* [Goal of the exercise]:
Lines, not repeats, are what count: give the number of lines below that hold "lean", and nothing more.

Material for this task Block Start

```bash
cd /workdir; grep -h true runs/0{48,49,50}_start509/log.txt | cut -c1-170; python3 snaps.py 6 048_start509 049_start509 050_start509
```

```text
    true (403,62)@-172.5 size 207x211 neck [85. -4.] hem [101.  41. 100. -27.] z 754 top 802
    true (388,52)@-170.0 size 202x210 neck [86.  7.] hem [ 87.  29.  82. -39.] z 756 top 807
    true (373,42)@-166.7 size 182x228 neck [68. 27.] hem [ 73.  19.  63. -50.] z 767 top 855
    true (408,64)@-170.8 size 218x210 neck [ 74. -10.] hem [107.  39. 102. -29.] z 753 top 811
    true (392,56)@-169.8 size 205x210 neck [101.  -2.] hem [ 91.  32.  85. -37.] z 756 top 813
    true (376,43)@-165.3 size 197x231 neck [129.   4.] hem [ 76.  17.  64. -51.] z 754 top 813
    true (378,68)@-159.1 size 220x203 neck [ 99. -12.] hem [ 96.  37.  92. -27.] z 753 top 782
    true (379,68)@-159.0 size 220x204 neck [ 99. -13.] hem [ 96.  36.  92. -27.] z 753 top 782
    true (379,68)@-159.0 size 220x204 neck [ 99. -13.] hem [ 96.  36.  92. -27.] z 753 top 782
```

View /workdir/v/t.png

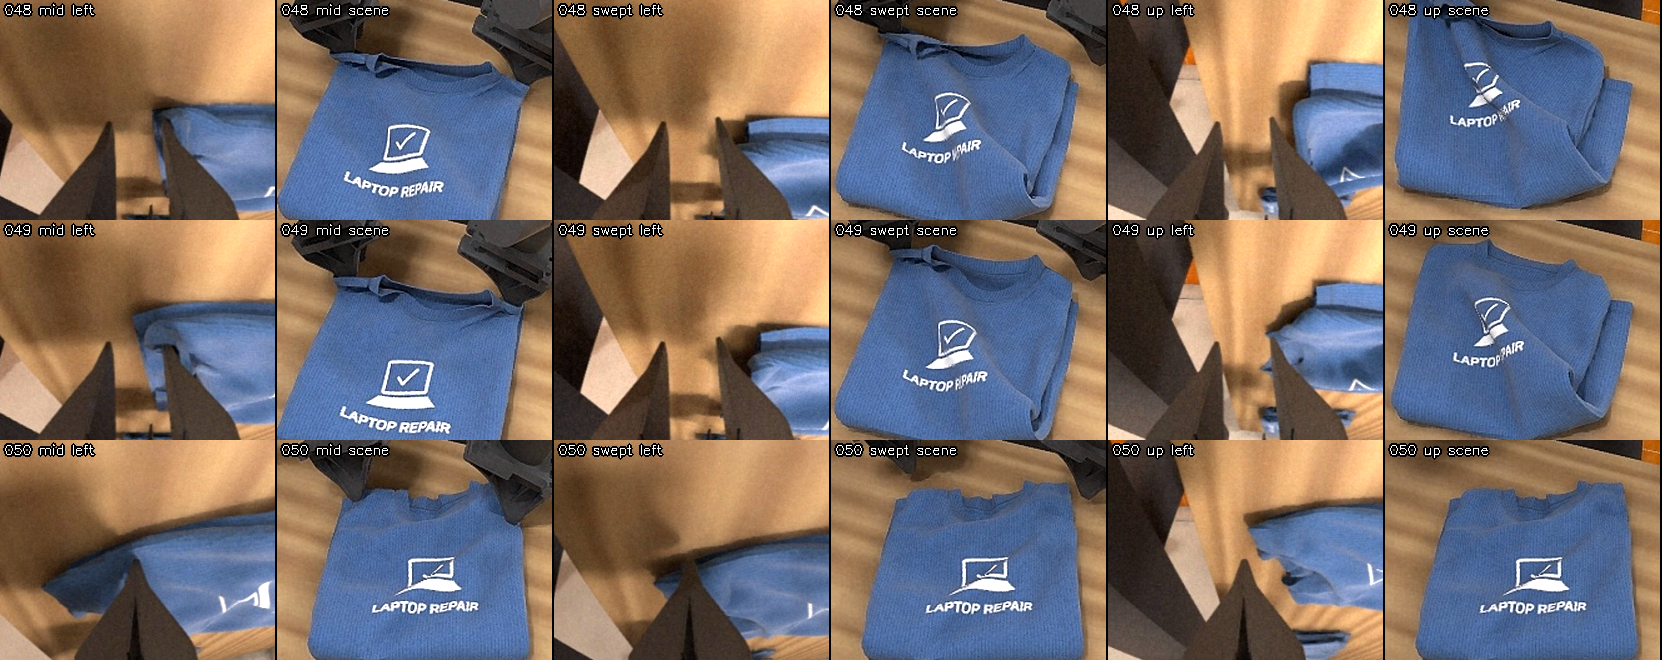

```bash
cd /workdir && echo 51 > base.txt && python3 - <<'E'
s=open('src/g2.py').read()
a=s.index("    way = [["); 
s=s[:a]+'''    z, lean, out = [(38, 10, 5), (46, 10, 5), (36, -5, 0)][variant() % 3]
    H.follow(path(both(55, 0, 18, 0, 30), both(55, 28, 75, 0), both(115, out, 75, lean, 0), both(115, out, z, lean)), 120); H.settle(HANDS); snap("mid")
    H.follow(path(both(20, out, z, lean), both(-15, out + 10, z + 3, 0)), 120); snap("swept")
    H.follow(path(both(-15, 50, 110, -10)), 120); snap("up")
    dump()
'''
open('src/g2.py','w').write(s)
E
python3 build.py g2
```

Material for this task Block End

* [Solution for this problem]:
3